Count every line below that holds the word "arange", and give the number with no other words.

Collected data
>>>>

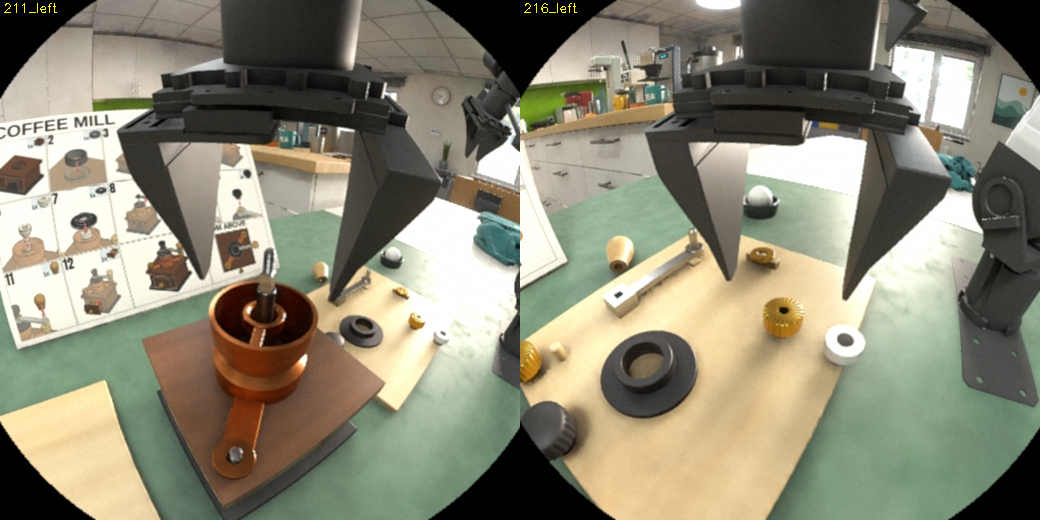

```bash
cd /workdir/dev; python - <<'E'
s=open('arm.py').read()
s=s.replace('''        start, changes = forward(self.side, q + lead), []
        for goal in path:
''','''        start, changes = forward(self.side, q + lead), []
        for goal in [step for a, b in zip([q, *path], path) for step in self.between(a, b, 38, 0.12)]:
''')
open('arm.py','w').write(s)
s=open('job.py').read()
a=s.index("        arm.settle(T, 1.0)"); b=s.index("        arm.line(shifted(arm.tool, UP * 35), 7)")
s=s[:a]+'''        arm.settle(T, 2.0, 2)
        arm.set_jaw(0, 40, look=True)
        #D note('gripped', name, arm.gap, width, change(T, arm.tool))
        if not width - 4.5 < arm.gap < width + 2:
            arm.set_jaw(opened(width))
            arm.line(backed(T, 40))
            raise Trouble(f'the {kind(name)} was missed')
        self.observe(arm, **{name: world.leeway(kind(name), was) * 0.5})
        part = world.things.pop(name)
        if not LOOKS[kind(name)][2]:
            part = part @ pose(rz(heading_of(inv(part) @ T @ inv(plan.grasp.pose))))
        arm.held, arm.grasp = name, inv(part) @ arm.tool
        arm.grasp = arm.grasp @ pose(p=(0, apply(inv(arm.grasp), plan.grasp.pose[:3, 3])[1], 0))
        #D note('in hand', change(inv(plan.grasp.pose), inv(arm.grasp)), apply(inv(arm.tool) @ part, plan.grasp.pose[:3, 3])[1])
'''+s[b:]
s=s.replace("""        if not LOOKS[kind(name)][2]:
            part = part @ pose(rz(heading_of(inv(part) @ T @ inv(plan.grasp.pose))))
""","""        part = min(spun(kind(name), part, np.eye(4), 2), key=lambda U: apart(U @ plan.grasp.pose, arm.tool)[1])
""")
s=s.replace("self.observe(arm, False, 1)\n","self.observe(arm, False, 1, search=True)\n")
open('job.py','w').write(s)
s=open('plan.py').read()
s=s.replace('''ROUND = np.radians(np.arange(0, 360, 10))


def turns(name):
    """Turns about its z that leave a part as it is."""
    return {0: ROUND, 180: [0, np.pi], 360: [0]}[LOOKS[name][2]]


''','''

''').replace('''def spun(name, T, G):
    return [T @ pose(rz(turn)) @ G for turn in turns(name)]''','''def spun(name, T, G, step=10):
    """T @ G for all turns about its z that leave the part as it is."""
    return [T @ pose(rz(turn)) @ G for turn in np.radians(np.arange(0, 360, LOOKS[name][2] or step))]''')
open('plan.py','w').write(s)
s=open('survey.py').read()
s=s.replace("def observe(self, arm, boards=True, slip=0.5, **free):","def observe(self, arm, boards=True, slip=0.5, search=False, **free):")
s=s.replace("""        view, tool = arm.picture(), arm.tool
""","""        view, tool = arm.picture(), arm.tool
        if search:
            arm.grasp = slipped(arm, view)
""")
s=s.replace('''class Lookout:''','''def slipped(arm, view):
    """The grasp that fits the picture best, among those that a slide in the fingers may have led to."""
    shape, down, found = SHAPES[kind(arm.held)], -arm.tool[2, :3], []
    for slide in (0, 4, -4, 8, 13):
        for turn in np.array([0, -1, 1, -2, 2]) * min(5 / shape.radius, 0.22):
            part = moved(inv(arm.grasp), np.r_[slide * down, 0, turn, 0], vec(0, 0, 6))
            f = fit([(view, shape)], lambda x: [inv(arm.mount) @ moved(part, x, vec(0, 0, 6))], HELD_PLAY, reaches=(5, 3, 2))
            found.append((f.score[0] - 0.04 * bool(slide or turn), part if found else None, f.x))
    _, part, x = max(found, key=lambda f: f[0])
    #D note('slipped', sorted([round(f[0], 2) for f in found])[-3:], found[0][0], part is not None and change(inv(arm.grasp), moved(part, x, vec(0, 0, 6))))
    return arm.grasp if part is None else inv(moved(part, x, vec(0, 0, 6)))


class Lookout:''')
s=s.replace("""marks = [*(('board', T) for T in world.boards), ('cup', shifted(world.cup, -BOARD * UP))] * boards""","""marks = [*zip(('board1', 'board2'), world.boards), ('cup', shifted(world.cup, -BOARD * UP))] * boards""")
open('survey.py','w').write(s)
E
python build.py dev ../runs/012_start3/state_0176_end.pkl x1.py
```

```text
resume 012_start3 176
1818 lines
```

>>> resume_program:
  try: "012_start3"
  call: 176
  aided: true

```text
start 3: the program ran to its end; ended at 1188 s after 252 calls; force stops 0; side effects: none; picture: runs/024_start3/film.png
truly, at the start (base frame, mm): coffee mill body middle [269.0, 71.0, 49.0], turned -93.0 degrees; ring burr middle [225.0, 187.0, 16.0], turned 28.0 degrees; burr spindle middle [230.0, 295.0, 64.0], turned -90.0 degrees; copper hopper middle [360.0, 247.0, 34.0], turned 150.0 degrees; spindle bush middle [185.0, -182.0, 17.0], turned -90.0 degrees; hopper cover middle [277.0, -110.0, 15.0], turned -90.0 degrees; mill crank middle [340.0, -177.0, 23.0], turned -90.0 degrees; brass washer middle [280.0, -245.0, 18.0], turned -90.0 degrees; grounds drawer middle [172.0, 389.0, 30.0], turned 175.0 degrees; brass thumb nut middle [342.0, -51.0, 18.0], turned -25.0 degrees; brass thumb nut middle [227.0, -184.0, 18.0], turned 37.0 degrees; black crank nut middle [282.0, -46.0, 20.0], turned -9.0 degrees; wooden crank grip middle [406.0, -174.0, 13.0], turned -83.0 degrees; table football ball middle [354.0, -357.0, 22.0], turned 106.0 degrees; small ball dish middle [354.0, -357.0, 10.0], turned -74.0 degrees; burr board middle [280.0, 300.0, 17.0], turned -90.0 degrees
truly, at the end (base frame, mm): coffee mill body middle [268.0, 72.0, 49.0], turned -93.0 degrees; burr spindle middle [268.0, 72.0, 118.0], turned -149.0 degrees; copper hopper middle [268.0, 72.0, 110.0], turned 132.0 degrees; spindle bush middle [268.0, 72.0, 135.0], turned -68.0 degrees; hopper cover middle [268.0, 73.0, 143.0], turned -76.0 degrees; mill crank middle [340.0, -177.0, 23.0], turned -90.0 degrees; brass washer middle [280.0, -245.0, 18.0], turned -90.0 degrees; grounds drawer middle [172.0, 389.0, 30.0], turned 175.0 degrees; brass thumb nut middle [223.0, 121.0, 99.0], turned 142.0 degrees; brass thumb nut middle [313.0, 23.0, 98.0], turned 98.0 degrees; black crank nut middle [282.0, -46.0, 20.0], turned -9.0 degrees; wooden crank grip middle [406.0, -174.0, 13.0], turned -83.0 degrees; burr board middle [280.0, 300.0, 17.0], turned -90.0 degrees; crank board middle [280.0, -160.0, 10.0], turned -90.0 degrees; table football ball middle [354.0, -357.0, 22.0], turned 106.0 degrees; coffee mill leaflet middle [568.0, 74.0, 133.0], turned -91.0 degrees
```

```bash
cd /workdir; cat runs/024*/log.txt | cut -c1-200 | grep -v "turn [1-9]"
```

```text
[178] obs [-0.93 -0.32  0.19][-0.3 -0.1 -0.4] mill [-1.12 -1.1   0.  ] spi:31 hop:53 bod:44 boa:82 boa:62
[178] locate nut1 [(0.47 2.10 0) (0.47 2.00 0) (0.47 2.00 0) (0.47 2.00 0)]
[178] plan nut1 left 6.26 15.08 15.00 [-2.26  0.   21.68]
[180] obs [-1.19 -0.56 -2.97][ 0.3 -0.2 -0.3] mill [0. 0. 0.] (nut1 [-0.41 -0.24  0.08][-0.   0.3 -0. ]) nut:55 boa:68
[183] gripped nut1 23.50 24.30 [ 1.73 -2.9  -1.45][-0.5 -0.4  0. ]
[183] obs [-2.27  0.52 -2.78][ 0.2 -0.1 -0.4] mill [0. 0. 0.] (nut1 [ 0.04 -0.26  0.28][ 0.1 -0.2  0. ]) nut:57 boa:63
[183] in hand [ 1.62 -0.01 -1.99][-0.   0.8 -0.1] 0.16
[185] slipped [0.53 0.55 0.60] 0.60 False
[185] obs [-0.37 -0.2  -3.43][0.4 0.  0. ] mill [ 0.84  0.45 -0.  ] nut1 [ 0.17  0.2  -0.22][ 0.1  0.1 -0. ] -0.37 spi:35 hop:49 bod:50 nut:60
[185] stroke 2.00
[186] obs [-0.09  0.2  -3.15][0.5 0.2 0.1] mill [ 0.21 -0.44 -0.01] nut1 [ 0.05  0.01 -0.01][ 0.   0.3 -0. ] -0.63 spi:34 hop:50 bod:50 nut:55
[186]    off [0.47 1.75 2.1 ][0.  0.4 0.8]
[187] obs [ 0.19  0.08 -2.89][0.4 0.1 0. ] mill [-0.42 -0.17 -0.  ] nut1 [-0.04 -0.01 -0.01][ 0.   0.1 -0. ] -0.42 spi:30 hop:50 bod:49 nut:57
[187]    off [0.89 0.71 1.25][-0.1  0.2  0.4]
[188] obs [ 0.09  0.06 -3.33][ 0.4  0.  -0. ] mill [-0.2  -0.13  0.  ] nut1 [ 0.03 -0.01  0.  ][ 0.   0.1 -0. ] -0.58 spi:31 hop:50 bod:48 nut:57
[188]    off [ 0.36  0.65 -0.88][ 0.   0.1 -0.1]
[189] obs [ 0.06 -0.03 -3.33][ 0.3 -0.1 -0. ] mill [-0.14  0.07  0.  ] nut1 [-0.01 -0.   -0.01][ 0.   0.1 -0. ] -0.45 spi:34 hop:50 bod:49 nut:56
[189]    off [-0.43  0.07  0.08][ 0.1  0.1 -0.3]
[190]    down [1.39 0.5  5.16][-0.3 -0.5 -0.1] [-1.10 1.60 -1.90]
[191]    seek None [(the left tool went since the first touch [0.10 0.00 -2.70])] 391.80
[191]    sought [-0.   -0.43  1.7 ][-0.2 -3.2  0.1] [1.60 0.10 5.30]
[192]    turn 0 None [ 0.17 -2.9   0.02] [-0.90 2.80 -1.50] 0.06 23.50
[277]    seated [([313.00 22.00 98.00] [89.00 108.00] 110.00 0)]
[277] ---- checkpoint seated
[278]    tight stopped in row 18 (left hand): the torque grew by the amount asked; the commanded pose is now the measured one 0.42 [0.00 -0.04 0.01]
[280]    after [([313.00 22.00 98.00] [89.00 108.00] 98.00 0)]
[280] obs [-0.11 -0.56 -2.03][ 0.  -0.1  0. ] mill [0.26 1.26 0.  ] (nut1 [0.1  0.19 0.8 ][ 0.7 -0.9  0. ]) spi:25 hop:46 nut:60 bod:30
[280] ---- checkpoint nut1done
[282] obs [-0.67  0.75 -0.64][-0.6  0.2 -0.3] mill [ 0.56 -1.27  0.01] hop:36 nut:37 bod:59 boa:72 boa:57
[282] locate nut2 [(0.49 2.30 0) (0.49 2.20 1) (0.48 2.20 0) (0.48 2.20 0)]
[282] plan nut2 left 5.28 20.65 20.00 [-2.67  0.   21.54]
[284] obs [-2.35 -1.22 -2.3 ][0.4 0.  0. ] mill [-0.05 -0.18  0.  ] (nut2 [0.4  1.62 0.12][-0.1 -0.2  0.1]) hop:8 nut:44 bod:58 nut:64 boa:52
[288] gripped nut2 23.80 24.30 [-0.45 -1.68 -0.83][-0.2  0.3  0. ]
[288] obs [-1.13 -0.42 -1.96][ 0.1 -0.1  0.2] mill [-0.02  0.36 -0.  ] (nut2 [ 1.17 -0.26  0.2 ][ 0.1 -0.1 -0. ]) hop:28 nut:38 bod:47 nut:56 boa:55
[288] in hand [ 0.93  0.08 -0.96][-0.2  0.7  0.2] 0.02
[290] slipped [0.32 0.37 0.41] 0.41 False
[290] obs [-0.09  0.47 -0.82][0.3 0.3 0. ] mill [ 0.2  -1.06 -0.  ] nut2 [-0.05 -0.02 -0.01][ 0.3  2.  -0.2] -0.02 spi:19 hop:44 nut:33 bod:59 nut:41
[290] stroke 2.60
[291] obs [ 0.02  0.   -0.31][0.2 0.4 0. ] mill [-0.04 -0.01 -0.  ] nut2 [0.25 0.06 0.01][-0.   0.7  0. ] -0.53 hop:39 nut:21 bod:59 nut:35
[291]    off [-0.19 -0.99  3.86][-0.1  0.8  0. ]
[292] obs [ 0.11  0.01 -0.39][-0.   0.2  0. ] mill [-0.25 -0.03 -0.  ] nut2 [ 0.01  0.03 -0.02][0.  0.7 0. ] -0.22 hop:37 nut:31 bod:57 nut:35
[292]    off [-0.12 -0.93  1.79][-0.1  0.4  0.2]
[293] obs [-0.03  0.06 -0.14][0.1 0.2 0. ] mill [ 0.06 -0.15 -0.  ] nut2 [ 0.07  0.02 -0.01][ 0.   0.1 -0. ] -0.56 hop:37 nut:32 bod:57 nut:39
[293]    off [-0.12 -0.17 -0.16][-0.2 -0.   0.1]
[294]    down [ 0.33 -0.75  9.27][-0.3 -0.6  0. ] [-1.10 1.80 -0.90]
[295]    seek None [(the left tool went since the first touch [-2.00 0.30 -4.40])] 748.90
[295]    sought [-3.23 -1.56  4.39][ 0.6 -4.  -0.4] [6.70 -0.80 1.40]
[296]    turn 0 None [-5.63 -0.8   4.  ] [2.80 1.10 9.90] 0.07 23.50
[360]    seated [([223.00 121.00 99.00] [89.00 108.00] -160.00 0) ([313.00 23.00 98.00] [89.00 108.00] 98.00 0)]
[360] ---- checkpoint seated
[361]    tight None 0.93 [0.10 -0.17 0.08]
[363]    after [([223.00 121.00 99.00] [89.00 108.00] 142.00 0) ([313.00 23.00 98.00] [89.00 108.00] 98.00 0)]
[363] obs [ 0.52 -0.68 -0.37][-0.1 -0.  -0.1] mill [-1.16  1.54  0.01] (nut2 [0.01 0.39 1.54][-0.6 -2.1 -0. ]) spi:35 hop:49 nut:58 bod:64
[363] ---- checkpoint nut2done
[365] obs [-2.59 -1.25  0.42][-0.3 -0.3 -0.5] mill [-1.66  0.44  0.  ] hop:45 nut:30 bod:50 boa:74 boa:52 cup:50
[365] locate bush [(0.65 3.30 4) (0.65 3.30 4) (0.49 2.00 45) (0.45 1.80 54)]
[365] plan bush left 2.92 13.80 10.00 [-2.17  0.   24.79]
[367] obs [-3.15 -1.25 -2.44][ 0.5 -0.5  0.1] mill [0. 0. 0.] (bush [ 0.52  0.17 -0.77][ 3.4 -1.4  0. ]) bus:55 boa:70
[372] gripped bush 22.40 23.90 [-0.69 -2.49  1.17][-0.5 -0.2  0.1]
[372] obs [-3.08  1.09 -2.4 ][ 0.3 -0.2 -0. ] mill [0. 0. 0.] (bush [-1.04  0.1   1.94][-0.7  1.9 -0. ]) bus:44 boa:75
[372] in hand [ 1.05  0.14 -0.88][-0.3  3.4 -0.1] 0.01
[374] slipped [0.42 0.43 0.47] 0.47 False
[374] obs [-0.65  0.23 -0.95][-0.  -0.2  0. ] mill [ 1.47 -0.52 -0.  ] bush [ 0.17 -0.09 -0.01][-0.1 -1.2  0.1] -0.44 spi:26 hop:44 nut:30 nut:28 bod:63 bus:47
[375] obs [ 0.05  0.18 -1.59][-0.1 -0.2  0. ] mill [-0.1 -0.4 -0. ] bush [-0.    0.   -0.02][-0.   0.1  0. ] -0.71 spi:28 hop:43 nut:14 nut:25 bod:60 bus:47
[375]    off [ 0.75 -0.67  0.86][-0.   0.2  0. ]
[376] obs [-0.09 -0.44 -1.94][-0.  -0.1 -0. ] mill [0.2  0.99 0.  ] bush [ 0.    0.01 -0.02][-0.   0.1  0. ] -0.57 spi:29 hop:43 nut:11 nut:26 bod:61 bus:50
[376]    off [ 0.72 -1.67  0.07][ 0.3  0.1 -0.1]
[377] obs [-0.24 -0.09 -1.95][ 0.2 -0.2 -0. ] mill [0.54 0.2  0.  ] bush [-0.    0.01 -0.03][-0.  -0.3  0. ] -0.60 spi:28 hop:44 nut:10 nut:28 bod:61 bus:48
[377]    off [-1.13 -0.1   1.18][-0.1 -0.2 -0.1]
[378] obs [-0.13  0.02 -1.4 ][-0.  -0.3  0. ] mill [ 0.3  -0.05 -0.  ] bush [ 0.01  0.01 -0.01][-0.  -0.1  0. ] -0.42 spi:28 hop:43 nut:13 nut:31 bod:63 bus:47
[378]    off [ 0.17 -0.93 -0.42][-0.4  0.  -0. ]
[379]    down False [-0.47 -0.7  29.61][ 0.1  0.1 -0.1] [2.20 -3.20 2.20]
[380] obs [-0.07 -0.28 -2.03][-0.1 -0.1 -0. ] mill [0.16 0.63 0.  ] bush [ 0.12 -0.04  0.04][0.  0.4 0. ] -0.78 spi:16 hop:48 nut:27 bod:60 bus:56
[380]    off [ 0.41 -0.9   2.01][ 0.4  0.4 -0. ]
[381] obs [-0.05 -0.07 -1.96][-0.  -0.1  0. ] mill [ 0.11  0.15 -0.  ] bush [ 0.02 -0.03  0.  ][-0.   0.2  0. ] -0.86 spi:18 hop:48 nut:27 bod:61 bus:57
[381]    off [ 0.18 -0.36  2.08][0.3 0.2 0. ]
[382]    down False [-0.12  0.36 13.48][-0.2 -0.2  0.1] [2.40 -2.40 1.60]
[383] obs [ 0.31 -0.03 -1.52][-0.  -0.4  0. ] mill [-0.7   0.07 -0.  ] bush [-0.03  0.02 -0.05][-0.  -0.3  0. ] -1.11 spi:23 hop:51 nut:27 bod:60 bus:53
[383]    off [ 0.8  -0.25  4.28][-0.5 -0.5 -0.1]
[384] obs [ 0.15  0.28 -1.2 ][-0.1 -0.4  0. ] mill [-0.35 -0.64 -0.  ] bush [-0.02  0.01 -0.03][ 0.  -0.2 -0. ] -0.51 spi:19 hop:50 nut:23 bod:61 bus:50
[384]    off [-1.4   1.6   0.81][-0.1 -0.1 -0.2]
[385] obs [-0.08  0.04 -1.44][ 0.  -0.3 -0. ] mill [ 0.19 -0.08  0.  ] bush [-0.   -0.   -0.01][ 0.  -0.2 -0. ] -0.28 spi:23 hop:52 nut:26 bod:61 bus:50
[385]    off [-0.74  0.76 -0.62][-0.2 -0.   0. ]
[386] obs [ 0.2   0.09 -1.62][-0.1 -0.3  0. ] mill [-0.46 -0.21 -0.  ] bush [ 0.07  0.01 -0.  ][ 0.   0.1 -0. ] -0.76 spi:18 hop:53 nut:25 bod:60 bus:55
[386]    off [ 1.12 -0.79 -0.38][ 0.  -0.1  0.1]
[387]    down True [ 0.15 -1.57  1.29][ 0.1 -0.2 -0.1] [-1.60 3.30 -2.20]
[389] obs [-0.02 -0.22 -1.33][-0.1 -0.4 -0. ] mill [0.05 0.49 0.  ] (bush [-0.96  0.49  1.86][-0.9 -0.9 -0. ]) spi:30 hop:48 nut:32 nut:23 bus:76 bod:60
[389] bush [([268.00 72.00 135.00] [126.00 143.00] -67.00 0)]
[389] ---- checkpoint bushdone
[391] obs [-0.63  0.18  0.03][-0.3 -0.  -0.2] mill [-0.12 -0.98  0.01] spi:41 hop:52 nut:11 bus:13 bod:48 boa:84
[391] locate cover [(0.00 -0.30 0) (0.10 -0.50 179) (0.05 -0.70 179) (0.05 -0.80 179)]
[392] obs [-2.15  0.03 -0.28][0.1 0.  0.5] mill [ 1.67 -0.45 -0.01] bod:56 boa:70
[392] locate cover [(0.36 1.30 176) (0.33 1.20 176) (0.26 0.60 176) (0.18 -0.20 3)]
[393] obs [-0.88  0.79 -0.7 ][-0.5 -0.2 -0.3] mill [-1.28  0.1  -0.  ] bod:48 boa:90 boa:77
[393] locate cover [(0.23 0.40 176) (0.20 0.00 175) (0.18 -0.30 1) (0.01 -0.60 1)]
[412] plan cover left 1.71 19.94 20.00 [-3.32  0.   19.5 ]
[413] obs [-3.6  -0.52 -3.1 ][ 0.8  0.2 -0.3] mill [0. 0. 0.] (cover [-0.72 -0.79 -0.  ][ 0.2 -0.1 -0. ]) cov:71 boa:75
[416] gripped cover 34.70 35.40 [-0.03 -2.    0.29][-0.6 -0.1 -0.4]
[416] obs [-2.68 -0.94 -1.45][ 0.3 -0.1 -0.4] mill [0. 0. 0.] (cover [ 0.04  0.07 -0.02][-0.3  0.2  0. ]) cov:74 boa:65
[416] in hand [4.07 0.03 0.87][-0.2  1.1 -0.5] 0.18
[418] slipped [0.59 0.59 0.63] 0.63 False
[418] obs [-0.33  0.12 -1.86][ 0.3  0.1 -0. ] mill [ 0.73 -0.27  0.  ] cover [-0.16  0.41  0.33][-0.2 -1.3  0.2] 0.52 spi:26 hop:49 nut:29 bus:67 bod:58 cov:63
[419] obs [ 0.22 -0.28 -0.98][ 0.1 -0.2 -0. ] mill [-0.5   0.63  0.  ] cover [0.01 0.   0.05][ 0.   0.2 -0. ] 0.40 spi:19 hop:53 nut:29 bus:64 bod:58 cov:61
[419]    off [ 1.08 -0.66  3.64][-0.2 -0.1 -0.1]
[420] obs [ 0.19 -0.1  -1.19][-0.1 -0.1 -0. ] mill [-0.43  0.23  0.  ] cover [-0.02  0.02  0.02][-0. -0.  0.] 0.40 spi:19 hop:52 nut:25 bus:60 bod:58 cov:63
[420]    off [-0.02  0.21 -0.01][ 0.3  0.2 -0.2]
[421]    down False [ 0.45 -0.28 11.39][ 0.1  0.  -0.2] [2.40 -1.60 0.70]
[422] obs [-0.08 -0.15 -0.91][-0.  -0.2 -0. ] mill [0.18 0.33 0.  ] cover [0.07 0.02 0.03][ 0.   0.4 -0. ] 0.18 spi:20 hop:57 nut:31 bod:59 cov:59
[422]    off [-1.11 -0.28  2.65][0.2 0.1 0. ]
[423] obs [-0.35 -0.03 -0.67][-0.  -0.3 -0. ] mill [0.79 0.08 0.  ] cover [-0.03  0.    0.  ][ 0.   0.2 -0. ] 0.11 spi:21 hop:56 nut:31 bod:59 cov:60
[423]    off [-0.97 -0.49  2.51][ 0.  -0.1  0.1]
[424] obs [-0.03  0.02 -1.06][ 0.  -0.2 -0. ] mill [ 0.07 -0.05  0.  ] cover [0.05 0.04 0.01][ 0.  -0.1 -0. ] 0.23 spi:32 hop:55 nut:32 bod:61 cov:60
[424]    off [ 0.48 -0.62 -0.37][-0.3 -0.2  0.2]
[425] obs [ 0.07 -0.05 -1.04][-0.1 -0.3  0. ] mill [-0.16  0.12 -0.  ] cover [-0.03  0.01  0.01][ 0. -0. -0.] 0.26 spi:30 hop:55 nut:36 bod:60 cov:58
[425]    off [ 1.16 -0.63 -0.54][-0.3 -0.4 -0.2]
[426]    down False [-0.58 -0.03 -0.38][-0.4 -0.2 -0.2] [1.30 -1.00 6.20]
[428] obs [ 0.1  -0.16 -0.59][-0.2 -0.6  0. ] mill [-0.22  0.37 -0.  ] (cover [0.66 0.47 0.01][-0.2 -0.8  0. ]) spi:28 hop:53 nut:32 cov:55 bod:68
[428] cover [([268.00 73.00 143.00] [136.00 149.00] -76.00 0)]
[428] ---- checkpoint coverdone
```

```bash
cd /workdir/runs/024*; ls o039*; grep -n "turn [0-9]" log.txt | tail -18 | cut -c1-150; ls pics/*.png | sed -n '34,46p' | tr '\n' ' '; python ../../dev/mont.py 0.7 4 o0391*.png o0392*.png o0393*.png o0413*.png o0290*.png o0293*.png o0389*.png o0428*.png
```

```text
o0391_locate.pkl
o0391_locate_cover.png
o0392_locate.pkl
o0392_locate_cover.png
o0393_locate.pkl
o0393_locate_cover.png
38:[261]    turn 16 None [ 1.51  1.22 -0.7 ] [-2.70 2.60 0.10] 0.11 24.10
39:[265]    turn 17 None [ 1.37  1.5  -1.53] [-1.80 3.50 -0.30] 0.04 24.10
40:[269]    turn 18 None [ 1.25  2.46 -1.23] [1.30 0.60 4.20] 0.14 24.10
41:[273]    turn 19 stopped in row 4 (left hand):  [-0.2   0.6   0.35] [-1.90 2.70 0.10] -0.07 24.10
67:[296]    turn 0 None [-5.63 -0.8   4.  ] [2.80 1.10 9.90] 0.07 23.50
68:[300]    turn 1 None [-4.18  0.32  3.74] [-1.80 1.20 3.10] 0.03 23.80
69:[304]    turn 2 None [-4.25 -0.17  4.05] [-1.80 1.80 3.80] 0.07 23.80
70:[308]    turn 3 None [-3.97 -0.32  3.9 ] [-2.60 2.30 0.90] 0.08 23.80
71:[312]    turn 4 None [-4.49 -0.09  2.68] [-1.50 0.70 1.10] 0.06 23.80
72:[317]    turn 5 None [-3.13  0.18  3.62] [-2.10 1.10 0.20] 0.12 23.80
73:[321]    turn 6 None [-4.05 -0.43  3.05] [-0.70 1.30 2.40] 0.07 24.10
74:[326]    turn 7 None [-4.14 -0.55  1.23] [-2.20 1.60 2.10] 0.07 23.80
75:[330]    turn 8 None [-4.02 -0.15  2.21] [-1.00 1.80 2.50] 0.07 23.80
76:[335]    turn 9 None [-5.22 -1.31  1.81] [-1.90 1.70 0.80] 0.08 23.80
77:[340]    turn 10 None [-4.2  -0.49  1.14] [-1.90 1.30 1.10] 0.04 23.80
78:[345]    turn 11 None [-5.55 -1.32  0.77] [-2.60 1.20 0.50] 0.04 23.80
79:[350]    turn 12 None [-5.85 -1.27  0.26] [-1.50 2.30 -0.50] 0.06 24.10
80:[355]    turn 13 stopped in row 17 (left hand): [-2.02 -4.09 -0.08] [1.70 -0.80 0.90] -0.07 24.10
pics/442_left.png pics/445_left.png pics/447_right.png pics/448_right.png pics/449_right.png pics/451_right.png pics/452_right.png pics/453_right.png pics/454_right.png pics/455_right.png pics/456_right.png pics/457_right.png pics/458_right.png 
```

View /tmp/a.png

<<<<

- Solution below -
2